Scienziati mitici, intuizioni e ossessioni

La prosa di Labatut non è meno affascinante del titolo: è asciutta, diretta, senza fronzoli. Al di là della complessità degli argomenti trattati, non si corre mai il rischio di sbadigliare. Il libro dell’autore cileno non è un saggio e neppure narrativa. Difficile classificarlo: rientra nella categoria «non fiction» che vuol dire tutto e niente. Di fatto Labatut ha romanzato porzioni di vita ed episodi realmente accaduti che riguardano alcune delle menti più straordinarie degli ultimi secoli. Scienziati che con i loro lampi di genio hanno cambiato concretamente il mondo, nel bene e nel male. Labatut ha reso umani personaggi che rasentano il mito, narrando i loro dubbi e le loro debolezze, denudando il loro talento che, come per ogni essere dotato di genio, pretende un costo personale altissimo. Da Alan Turing a Fritz Haber, passando per Alexander Grothendieck, Werner Heisenberg, Erwin Schrödinger, Karl Schwarzschild e altri ancora. Un viaggio appassionante fatto di intuizioni e ossessioni. Alcuni di questi uomini si sono messi a disposizione della politica, come Fritz Haber che venne definito dai giornalisti dell’epoca «l’uomo che fece il pane dall’aria» per aver inventato i fertilizzanti azotati moderni. Ma Haber diede anche alla Germania la prima arma di distruzione di massa, il gas cloro. Altri, invece, hanno trovato la forza, o forse bisognerebbe dire il coraggio, di rinunciare alle loro scoperte, le hanno seppellite e sono spariti dalla circolazione (o quanto meno ci hanno provato). È il caso di Shinichi Mochizuki che nel 2012 pubblicò una teoria dei numeri la cui dimostrazione finora nessuno è stato in grado di comprendere. È matematica di un livello mai raggiunto, che indaga l’infinito, che a qualcuno sembra «aliena», per altri è giunta direttamente dal futuro. Talmente ardua (e potenzialmente pericolosa) da indurre il ricercatore giapponese ad eliminare i quattro articoli attraverso i quali l’aveva resa pubblica sul proprio blog.

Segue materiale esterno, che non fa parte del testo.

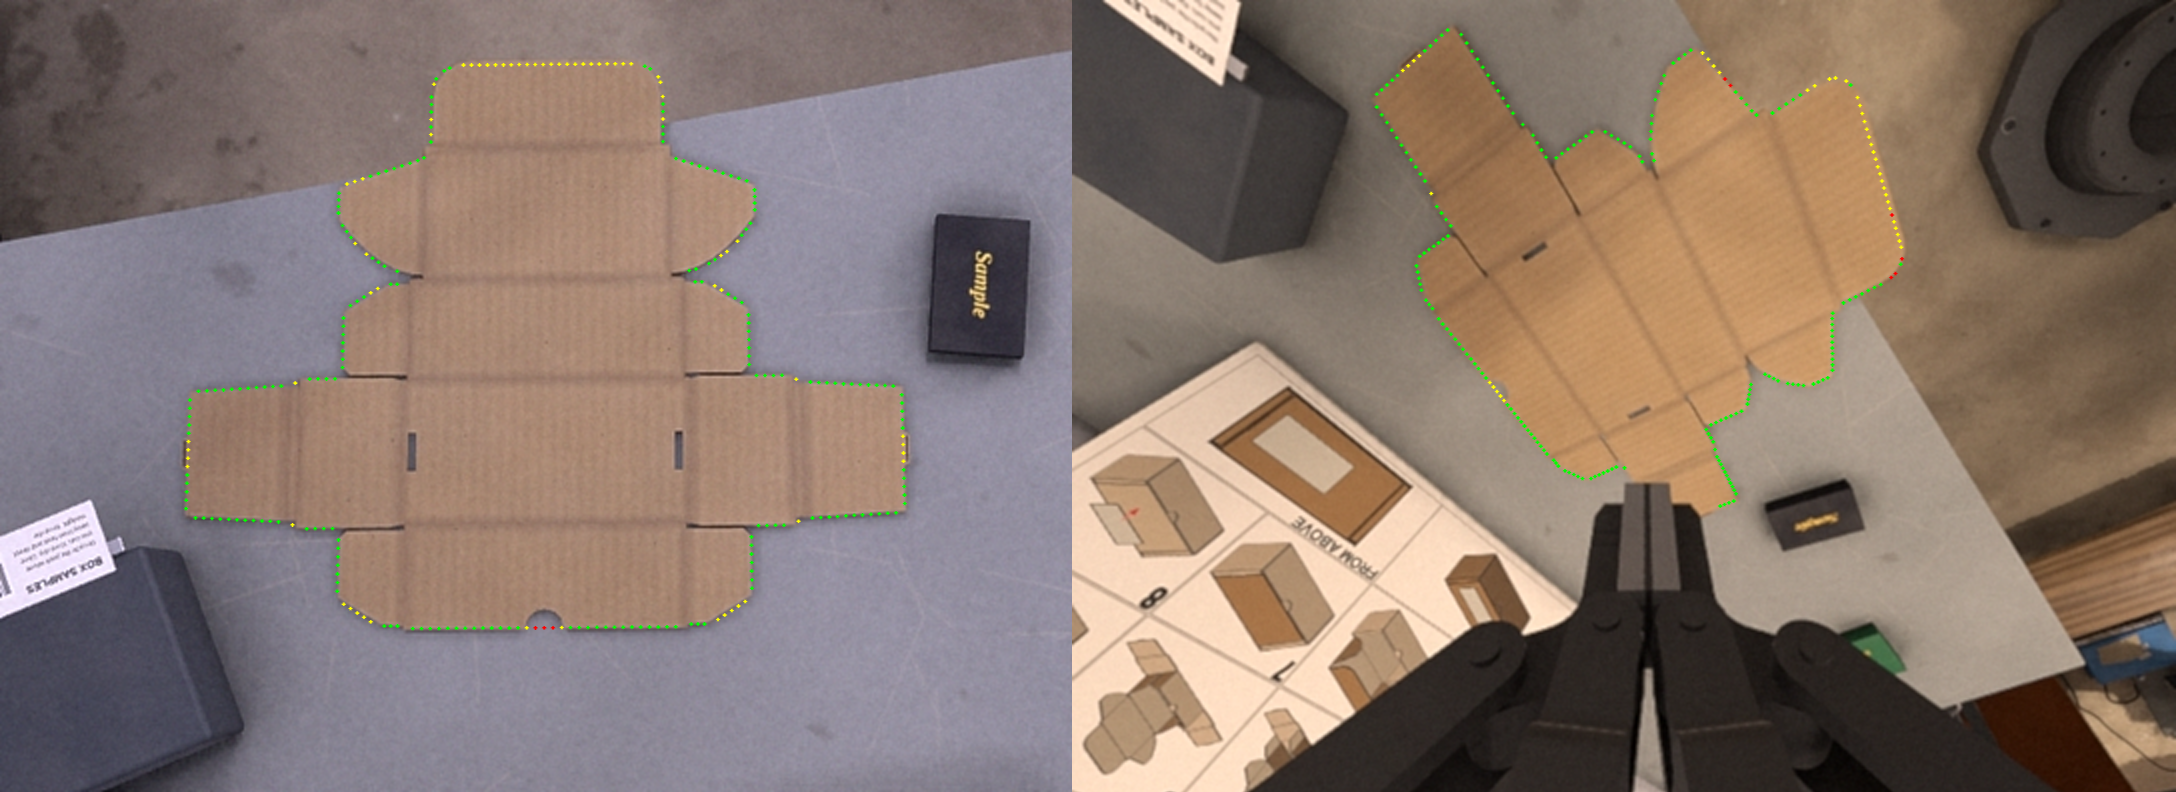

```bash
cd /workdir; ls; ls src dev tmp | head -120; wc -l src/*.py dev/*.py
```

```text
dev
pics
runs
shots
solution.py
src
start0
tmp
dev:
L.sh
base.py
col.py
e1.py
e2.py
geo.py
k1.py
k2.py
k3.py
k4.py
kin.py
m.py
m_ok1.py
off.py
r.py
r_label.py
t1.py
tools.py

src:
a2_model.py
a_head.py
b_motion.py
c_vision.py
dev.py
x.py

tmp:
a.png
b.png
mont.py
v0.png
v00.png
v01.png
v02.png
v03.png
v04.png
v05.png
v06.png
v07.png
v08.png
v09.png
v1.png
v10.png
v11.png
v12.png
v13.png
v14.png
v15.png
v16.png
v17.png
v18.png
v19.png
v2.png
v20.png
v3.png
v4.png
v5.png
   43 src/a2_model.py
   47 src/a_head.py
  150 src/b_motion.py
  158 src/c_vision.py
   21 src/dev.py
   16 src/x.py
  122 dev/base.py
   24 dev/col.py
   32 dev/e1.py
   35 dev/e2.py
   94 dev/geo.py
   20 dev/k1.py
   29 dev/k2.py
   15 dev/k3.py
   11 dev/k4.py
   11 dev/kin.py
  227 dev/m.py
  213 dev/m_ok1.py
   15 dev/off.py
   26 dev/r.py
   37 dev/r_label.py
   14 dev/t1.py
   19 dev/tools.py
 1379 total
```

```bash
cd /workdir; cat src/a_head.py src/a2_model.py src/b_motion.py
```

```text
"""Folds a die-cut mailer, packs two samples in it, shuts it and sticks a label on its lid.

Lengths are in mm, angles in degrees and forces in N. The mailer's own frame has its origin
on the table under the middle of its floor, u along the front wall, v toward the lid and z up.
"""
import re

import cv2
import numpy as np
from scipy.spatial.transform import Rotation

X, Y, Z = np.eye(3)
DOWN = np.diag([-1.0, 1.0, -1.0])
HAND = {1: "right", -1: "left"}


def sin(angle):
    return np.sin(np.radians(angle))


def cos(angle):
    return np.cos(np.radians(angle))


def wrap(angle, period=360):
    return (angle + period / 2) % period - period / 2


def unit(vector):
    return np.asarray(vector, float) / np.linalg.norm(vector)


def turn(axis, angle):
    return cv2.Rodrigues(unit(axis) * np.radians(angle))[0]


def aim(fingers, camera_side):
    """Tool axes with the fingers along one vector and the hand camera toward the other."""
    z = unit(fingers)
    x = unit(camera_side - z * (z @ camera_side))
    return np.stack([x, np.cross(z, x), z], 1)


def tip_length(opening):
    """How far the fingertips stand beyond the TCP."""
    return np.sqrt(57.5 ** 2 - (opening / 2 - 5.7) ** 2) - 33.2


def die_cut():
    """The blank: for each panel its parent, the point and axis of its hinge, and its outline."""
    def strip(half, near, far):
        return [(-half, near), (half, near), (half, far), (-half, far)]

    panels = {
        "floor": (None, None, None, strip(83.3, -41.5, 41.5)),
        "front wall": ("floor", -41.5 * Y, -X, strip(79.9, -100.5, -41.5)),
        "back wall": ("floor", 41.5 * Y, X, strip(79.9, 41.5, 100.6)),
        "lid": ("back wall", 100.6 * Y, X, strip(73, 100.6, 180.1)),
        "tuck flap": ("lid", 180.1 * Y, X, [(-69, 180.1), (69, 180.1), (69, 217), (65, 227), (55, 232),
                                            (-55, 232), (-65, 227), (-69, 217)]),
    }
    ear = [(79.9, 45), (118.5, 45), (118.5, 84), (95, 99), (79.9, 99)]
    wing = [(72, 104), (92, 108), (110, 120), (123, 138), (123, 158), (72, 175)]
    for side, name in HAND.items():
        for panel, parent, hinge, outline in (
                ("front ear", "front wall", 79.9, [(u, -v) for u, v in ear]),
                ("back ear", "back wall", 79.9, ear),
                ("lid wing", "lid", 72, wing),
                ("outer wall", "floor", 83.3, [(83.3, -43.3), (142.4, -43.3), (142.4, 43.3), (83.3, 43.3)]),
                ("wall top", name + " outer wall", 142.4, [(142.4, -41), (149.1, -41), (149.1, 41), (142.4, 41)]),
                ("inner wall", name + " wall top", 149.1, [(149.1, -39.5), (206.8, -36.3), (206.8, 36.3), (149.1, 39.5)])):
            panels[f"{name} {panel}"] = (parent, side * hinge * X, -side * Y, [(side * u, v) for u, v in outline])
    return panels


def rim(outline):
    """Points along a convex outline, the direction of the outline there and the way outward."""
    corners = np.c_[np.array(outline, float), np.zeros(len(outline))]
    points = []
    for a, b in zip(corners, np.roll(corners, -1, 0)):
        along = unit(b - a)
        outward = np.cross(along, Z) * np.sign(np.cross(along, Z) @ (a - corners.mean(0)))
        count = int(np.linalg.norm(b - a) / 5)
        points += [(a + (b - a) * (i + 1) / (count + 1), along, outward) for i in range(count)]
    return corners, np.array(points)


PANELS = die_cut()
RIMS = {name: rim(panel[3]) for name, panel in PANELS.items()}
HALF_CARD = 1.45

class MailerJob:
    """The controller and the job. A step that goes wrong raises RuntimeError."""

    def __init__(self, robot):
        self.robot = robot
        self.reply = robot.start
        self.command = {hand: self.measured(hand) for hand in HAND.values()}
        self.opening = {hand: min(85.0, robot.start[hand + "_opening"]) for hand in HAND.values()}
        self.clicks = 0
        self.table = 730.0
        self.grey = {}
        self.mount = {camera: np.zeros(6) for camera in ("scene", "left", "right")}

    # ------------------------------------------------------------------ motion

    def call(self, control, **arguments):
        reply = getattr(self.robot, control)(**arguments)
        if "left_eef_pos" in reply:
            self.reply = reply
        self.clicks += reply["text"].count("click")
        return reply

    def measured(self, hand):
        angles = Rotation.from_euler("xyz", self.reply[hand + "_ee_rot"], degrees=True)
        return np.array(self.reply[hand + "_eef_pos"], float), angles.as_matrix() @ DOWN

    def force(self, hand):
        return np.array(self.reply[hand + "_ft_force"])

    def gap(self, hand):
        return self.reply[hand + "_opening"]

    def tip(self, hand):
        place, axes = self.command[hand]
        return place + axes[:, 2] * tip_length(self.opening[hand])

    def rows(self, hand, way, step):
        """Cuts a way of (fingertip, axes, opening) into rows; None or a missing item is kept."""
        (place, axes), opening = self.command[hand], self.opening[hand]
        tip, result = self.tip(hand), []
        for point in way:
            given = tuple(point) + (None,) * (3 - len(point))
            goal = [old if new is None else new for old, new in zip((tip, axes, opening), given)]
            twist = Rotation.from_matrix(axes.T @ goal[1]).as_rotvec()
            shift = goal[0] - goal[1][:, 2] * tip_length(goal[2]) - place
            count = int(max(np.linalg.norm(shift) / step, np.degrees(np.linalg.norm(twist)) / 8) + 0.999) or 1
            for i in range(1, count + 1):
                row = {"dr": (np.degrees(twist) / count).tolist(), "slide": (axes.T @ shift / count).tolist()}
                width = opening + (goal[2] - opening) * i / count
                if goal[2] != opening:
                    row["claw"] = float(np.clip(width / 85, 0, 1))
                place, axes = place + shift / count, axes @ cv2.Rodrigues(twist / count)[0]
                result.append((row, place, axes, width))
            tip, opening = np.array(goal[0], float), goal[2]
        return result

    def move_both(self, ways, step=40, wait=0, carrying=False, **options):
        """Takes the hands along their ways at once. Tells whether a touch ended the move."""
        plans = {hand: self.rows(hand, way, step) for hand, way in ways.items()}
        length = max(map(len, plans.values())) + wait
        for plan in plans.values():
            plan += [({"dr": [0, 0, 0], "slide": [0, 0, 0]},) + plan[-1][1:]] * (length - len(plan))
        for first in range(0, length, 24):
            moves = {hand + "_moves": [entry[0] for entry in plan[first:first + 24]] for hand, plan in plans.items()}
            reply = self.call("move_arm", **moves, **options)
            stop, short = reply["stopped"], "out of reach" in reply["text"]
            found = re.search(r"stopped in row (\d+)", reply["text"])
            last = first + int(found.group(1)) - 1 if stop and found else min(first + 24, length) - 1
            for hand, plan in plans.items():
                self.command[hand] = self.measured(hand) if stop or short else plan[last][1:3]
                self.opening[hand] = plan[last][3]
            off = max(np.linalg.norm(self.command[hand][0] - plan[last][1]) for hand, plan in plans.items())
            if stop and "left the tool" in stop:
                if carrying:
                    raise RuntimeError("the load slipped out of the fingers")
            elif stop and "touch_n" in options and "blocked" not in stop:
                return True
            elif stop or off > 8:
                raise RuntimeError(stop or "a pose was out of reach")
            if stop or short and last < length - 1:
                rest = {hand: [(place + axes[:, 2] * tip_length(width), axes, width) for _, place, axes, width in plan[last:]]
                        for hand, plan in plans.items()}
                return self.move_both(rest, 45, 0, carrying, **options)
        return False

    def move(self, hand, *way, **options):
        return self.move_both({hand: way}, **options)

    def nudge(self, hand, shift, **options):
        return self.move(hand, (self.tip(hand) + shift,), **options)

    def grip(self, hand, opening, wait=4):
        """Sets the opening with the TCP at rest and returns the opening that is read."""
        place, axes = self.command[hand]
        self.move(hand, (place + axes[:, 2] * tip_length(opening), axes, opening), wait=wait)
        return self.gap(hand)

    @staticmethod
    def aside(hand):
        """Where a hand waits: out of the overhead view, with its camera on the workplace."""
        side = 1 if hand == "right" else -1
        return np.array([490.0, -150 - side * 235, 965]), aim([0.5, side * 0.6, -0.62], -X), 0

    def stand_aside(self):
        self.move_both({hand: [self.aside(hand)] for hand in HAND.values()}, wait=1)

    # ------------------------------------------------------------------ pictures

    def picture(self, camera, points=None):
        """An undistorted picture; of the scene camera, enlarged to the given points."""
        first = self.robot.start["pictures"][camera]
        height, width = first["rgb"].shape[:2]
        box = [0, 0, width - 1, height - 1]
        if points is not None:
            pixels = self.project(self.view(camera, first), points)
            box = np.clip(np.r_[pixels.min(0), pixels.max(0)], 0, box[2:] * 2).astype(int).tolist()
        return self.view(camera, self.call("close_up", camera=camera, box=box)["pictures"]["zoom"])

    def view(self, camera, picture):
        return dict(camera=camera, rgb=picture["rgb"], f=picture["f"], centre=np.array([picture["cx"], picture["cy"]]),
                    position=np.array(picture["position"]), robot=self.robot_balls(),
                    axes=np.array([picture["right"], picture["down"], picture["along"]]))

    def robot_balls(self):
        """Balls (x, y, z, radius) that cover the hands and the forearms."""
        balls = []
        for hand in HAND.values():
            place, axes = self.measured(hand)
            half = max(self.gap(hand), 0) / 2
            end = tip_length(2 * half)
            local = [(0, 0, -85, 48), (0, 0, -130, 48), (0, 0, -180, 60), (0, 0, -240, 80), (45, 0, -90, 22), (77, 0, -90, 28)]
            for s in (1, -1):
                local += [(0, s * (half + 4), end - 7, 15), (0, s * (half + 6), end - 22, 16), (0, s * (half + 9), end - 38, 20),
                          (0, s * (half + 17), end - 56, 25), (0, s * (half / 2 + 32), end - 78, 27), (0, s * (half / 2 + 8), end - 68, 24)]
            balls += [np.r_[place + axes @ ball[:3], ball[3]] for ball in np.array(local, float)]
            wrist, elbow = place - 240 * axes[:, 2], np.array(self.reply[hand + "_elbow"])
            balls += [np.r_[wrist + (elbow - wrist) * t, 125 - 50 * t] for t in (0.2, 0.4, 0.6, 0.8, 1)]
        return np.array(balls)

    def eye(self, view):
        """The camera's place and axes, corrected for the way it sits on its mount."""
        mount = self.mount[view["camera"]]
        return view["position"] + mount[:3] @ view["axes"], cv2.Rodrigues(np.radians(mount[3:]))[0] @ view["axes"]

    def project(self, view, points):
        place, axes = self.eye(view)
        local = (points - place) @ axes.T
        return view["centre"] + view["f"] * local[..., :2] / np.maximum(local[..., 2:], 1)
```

Paradossi e contraddizioni

Le storie seguono un fil rouge che conduce dritti dritti alla meccanica quantistica, la branca della fisica più sfuggente ed evoluta, quella apparentemente più assurda eppure supportata tenacemente dai calcoli. Quella le cui conclusioni sembrano così paradossali da lasciare sgomenti persino gli stessi autori: basti pensare al gatto di Schrödinger o ai buchi neri, la cui scoperta (piuttosto recente in campo astronomico) ha confermato intuizioni teoriche precedenti che sembravano follia pura, nonostante il conforto dei numeri. Assieme alla teoria della relatività di Albert Einstein, la meccanica quantistica viene considerata lo spartiacque tra la fisica classica – quella di Isaac Newton per intenderci, capace di spiegare il mondo così come lo conosciamo – e la fisica moderna che invece va ben oltre le nostre percezioni empiriche. La meccanica quantistica bypassa i nostri limiti sensoriali, descrive ciò che non vediamo. Eppure «sta alla base di internet, dei telefonini che dominano la nostra vita, e offre la promessa di un potere digitale paragonabile solo all’intelligenza divina. Ha trasformato il mondo fino a renderlo irriconoscibile, sappiamo come usarla, funziona per una sorte di miracolo, e tuttavia su questo pianeta non c’è una sola anima, viva o morta, che la capisca veramente. La mente non è in grado di districare i suoi paradossi e le sue contraddizioni».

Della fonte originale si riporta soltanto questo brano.